Another pair, Erica Kaldenberg (UI REACH, College of Education) and Meredith Saletta (Communication Sciences & Disorders, CLAS) will work on a meta-analysis about literacy in children, adolescents, and adults with intellectual or developmental disabilities (IDD), including individuals with Down syndrome, autism spectrum disorders, cerebral palsy, traumatic brain injury, and other disabilities that affect cognition. They will compile literature regarding the issue of text modifications. The dearth of meta-analysis related to this area has made it unclear how to design therapeutic interventions for promoting literacy in children, adolescents, and adults with IDD. The faculty duo will compile both single-subject and group studies, and then use the Phi statistical method to analyze effect sizes from these published studies. Finally, they will write up their manuscript for publication in Exceptional Children

Andrew W. Mellon-funded Digital Bridges for Humanistic Inquiry: A Grinnell College/UI Partnership

The Obermann Center is hosting the 2017 Digital Bridges Summer Institute in June, which will welcome a team from StoryCenter to Iowa City to work with Grinnell College faculty and University of Iowa faculty and graduate students. The Digital Bridges Summer Collaboration grants and support for exploratory work will also bring several teams to the Obermann Center.

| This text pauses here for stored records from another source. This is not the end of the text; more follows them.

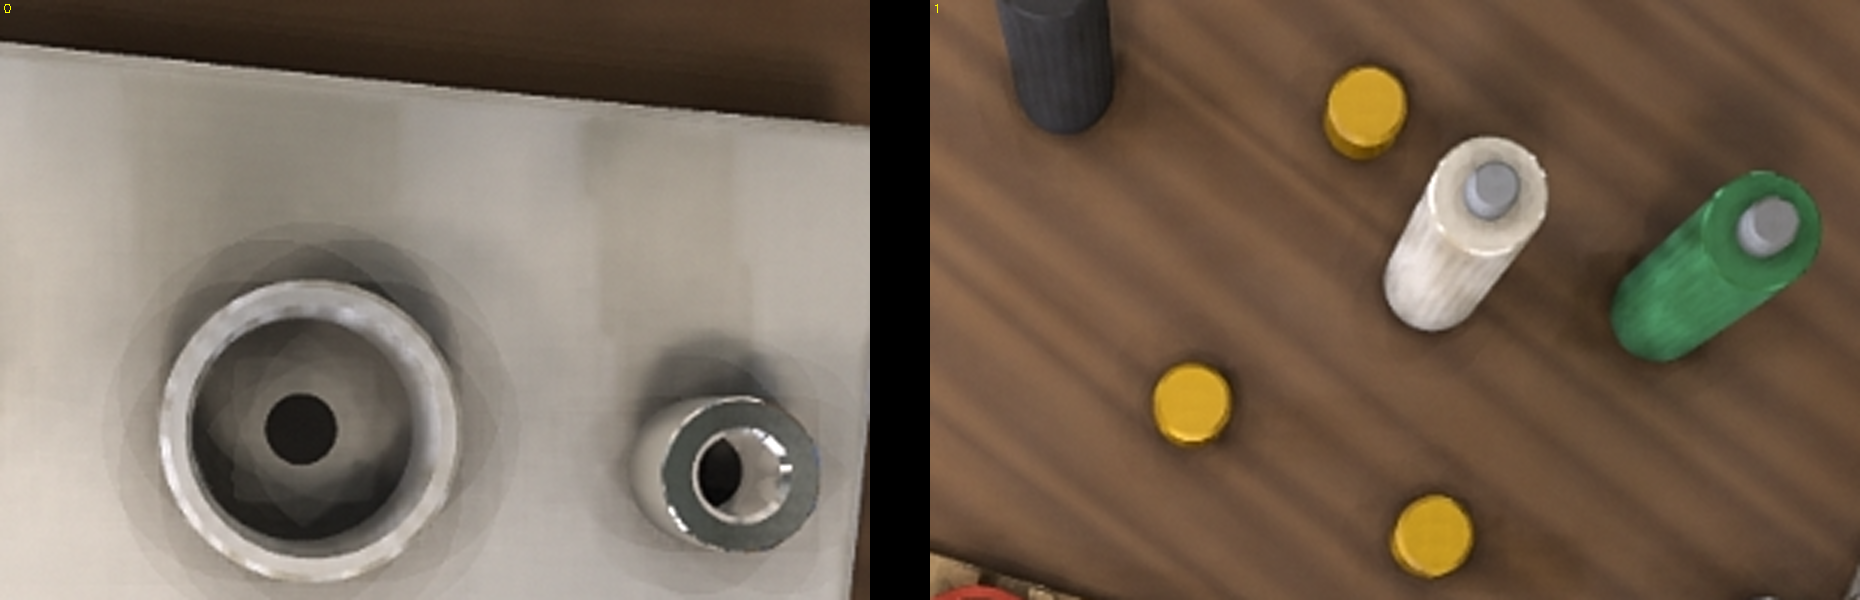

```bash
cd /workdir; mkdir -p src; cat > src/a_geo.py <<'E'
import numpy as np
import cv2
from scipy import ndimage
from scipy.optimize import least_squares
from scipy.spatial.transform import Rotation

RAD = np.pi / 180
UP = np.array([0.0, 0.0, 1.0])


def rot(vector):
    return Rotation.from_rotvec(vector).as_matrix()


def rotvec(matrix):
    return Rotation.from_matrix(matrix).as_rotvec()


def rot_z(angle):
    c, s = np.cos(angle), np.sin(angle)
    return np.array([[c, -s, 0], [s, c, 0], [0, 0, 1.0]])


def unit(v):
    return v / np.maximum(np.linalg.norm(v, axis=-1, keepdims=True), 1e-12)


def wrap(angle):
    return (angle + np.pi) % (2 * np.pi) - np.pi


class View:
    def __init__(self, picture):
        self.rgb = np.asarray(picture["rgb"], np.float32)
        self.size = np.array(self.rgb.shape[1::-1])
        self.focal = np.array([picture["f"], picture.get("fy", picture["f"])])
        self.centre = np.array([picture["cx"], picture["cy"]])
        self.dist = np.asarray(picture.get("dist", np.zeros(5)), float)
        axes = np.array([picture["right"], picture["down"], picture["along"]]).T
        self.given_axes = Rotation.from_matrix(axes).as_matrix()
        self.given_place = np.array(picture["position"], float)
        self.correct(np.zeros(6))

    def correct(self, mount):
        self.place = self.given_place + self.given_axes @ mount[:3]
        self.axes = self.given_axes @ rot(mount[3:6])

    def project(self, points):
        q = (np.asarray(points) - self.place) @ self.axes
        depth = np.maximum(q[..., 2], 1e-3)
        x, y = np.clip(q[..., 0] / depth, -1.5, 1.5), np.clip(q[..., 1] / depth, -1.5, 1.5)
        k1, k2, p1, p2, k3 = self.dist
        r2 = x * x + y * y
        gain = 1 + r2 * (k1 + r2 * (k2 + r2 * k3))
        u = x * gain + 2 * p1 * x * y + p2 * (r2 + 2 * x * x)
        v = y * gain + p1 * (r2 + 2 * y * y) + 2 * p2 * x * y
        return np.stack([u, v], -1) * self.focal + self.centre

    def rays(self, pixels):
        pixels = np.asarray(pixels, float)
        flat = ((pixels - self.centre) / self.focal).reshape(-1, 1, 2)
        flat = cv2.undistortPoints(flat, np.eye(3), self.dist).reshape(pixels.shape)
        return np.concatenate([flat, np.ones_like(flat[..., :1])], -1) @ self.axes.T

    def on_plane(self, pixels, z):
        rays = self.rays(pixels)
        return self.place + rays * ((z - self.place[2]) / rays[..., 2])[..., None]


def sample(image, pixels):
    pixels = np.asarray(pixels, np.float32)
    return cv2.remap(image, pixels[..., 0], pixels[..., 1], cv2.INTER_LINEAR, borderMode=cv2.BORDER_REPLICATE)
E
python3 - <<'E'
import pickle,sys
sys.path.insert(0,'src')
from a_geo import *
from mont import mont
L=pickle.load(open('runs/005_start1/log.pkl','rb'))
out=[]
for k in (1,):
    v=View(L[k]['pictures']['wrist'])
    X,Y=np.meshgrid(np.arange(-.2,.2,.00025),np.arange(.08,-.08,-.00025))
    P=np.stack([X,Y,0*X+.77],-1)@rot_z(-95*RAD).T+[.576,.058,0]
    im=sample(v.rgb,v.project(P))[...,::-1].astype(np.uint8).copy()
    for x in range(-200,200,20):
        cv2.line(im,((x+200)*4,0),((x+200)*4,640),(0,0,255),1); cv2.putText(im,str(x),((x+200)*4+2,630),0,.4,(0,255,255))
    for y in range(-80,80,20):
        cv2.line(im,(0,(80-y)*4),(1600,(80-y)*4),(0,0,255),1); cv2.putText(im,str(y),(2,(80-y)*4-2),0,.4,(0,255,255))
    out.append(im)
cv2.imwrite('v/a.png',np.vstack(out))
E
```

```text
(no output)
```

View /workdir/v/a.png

  • Barbara Eckstein (English, UI) and Casey Oberlin (Statistics, Grinnell) will consider digital options for making Eckstein's ongoing project, The People’s Weather Map and Social Media: Iowans Talking about Weather Hazards, more interactive.
  • Fred Boehmke (Political Science, UI), Paul Dilley (Classics, Religious Studies, UI), and Pamela Fellers (Statistics, Grinnell) will develop courses that introduce undergraduates to the uses of "big data." They will be collaborating with Digital Bridges Postdoctoral Fellow Matt Hannah and Erik Simpson, a co-P.I. and professor of English at Grinnell.
  • Laurel Farrin (School of Art and Art History, UI) and Matthew Kluber (Art, Grinnell) will be "Drawing Structures," experimenting with dimensional practice.
  • Daniel Fine (School of Art and Art History, UI) will work with Grinnell Digital Bridges Postdoctoral Fellow Jen Shook on a project that asks how art can be used in discussions about race and ethnicity.
  • Kyle Rector (Computer Science, UI) will collaborate with Justin Thomas (Theatre and Design, Grinnell). Their project will experiment with several ways to enrich the experience of art for people who are visually impaired, asking how playwrights' stage directions can help to create a more enjoyable audio description of art for people who are blind, how a motion camera or sensor able to track people on the stage might provide verbal descriptions of these visual actions to people who are blind, and how they can integrate these accessible designs into the theatre so that all people can enjoy them regardless of visual acuity.  
  • Finally, Caleb Elfenbein (History and Religious Studies, Grinnell) has developed an online Mapping Islamophobia project. He and Jason Harshman (Teaching and Learning/Social Studies Education, UI) are considering how the site might become a resource for students and teachers in high school, college, and university settings.